Witherspoon backs bracelet sales for UN women fund
today Mar 5, 2008
By Patrick Worsnip
UNITED NATIONS (Reuters) - Sales of a bracelet will go towards a U.N. fund to combat violence against women under a plan announced on Tuesday by the United Nations, the Avon cosmetics company and movie star Reese Witherspoon.
Avon Products, the world's biggest direct seller of cosmetics, has pledged to match the first $500,000 (252,000 pounds) in sales of the bracelet to benefit the fund aimed at ending a problem activists say affects one woman in three worldwide.
Witherspoon showed off the "women's empowerment bracelet" at a U.N. news conference, saying its clasp in the shape of the infinity symbol -- a horizontal figure of eight -- represented "a future without limitations for all women."
Joanne Sandler, head of the U.N. women's agency UNIFEM, said the public-private partnership -- a model favoured by Secretary-General Ban Ki-moon -- would bring "badly needed resources" to the U.N. Trust Fund to End Violence against Women.
Describing violence against women as a "hidden pandemic," Sandler told the news conference that in the United States alone lost productivity and earnings due to violence by domestic partners cost almost $1.8 billion a year.
The bracelets will cost $3 and be sold by Avon's network of 5.4 million sales representatives around the world, primarily women who run home-based businesses.
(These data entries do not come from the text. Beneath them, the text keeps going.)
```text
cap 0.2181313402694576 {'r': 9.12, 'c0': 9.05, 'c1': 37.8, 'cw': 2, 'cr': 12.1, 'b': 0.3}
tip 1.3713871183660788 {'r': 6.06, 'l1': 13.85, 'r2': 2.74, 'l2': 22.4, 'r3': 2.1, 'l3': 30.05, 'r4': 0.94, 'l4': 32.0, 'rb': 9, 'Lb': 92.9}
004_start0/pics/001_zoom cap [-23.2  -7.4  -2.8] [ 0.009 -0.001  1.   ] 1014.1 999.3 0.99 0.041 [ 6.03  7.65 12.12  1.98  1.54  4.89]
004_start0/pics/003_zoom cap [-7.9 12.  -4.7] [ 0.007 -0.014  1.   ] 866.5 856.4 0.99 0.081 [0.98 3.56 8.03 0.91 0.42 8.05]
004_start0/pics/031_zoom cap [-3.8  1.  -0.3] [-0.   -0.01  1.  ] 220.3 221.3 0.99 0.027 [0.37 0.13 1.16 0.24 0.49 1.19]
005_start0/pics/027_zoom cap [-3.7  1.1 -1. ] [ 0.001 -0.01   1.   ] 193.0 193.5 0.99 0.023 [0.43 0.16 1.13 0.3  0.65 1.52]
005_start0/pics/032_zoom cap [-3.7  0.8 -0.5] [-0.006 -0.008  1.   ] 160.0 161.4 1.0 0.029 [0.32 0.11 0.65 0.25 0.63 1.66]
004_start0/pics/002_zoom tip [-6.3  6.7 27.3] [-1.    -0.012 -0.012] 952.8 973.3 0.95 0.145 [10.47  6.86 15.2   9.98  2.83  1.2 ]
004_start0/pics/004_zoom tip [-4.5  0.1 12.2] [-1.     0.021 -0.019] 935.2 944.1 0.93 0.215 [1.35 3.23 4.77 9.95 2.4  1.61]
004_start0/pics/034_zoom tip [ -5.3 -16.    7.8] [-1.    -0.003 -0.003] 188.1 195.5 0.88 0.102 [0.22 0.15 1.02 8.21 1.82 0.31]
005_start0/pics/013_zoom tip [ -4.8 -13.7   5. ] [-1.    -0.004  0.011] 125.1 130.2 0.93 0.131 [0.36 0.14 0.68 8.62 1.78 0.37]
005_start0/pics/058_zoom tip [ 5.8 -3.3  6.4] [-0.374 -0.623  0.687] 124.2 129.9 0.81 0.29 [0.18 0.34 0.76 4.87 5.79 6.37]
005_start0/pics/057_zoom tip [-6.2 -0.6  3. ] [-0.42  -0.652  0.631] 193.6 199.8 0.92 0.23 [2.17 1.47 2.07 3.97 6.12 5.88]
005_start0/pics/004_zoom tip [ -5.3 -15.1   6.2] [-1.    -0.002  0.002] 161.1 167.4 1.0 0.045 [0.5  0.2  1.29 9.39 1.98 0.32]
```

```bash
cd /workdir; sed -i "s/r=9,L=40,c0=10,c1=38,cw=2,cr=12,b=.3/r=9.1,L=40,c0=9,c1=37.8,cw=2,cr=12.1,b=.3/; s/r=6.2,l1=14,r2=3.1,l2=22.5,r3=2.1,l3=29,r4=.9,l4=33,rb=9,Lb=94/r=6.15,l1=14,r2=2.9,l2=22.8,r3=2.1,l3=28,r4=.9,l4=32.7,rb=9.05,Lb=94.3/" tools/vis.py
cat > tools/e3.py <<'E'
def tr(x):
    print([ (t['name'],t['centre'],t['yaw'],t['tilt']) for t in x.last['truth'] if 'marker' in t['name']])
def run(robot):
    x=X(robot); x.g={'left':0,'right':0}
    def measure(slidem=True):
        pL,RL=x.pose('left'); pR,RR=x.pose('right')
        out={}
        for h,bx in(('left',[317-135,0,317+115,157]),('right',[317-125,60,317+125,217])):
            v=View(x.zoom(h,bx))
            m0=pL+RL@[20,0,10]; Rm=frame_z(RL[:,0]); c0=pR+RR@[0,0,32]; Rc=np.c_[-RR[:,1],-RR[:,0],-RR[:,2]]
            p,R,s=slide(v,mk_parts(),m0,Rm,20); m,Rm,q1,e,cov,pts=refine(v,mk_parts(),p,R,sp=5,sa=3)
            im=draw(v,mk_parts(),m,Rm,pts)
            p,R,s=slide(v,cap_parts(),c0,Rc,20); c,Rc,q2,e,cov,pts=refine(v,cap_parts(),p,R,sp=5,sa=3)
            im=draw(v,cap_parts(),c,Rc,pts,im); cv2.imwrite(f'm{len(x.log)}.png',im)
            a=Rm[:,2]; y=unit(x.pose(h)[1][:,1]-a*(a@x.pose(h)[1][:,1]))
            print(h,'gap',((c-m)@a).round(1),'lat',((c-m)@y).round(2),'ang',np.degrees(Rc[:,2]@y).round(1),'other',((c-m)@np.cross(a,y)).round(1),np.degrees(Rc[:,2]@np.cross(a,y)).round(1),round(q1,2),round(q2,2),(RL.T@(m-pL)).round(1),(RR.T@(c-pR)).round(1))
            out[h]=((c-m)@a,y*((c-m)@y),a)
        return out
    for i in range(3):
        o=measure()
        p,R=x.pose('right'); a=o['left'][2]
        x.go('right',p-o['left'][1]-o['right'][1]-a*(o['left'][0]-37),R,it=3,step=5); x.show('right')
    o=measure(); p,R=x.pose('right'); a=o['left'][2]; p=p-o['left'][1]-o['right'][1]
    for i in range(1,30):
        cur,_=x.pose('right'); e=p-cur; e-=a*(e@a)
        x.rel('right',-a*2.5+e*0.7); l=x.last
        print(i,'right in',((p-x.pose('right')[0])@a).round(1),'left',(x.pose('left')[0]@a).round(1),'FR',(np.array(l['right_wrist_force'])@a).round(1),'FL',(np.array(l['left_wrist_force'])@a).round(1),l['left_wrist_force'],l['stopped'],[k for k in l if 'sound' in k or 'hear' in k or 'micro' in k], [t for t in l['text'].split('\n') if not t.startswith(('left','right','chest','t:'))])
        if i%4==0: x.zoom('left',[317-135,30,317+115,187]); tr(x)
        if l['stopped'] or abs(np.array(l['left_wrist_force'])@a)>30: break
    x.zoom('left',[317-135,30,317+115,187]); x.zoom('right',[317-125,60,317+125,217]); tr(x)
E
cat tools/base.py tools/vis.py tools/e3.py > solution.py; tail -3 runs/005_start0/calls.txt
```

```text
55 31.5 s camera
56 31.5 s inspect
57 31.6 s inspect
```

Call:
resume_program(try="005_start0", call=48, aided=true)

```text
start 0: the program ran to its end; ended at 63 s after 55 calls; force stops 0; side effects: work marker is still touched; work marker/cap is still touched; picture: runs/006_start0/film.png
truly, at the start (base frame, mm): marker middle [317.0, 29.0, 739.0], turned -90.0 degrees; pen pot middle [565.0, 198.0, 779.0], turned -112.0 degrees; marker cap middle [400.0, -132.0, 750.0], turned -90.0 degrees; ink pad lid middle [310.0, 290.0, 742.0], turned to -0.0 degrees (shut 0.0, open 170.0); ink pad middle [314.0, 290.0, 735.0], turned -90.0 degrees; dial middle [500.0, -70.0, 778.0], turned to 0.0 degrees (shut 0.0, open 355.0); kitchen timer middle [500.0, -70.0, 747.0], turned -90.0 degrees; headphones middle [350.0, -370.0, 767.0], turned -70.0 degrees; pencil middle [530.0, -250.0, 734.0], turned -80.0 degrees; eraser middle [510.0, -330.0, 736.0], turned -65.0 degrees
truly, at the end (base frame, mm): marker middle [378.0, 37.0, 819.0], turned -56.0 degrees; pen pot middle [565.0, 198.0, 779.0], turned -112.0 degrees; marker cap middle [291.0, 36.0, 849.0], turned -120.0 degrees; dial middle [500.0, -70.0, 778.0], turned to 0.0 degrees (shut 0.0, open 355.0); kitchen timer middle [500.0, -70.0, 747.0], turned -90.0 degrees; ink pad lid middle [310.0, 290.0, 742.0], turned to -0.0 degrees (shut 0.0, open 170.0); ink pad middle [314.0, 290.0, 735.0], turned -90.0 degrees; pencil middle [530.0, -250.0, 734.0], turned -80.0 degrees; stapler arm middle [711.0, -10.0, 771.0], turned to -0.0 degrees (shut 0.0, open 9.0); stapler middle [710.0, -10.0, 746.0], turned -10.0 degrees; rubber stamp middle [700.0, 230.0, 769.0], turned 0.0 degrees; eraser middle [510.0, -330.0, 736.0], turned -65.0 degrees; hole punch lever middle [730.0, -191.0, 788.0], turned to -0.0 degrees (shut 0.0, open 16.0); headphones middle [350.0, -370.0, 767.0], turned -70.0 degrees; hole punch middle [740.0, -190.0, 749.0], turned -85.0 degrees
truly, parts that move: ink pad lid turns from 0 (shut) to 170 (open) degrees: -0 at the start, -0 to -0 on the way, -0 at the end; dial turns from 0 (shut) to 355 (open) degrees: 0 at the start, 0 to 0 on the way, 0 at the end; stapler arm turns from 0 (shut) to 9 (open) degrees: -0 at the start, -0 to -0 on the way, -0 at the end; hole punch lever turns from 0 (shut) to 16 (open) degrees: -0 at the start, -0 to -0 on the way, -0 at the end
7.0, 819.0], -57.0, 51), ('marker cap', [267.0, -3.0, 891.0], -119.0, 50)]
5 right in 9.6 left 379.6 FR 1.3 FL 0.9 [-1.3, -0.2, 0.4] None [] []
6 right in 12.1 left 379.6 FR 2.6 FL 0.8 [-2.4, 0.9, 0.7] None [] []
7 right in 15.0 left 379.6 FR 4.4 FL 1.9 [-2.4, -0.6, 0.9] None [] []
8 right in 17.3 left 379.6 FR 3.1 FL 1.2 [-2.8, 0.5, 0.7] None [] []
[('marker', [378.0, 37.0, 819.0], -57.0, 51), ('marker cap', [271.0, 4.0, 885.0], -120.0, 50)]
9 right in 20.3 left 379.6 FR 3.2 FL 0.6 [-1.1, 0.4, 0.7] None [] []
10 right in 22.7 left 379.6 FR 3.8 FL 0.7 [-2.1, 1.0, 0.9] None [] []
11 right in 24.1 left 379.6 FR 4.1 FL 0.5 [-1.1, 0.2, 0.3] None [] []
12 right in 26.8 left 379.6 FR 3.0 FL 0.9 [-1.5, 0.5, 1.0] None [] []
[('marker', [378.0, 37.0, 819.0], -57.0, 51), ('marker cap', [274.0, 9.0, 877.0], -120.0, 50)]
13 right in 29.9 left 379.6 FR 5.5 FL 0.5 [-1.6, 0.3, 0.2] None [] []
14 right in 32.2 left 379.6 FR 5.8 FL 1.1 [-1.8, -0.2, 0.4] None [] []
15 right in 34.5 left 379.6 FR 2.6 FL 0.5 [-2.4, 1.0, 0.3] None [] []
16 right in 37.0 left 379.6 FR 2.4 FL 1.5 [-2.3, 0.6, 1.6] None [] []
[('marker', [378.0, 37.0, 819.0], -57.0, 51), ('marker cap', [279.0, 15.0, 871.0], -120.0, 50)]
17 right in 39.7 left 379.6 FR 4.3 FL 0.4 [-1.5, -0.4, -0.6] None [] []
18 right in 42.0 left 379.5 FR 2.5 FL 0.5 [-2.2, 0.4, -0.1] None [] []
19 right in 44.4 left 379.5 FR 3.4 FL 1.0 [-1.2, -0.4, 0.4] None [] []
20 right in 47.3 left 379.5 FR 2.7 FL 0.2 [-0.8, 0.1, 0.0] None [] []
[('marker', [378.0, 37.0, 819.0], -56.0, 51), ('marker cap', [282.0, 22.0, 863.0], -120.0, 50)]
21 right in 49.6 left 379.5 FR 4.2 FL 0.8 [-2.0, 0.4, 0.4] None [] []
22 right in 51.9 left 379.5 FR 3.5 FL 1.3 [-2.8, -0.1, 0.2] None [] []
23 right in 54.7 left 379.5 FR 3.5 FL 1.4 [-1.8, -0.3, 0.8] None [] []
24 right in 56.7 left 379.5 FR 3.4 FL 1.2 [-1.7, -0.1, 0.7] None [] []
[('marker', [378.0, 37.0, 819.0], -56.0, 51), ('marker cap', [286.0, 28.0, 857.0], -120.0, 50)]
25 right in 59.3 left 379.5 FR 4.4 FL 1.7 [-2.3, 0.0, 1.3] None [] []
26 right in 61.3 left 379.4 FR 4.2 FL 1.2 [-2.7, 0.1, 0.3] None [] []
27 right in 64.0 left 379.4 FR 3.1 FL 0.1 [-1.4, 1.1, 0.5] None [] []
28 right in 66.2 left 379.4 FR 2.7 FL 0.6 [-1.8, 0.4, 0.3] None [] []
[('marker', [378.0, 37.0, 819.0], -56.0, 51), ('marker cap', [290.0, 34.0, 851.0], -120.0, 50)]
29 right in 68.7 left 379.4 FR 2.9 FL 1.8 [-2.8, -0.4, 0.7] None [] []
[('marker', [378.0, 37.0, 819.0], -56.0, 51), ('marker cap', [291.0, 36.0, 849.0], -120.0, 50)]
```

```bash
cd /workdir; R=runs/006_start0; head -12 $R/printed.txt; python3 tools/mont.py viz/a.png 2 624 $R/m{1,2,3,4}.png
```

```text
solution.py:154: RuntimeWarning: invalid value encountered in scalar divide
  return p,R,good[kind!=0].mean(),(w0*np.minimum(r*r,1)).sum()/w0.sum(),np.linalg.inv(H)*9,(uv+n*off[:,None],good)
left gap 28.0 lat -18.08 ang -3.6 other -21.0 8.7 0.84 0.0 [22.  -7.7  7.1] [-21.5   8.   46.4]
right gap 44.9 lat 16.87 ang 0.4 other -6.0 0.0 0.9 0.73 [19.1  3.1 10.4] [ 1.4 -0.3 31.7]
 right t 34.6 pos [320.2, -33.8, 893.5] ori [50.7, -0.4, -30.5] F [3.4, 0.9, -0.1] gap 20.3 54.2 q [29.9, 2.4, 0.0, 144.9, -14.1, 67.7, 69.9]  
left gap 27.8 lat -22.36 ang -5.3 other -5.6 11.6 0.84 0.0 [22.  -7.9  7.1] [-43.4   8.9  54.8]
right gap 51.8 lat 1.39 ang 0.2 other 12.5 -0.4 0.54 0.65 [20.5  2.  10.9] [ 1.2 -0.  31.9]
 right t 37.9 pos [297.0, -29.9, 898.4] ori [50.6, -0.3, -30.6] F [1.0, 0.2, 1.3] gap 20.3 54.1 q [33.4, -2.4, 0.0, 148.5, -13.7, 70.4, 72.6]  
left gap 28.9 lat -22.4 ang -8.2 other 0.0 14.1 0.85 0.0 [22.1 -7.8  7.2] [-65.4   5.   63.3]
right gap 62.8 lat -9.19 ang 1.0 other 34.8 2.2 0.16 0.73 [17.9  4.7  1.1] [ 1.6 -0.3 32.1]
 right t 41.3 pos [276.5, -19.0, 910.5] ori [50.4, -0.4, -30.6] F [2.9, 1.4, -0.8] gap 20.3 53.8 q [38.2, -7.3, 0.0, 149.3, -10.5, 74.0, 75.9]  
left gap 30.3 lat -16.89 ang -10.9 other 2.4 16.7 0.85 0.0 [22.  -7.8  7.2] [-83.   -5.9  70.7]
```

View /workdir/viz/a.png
Avon chief executive Andrea Jung said the money raised would help UNIFEM improve implementation around the world of laws and policies dealing with violence against women.
Past efforts have included grants to help India's legal system implement a new domestic violence law and to assist the Rwandan government to establish a special police unit to investigate cases of violence.
Witherspoon, 31, who won a best actress Oscar playing country singer June Carter in "Walk the Line" but is a producer of her latest movie "Penelope", said she hoped to "use my recognisability for a cause that I think is very important".
Asked about violence against women portrayed in Hollywood, she said her response was to "really depict women that I see socially, women who are strong and accomplished and self-respecting".
She left it to Jung and Sandler to answer a reporter who asked whether Western cosmetics and the way Witherspoon herself was dressed -- she was wearing a short-sleeved, v-necked black dress -- might alienate people in conservative countries.
"People like Reese Witherspoon have such a powerful message, such a powerful resonance with so many women and men that actually one kind of transcends, I think, that issue," Sandler said.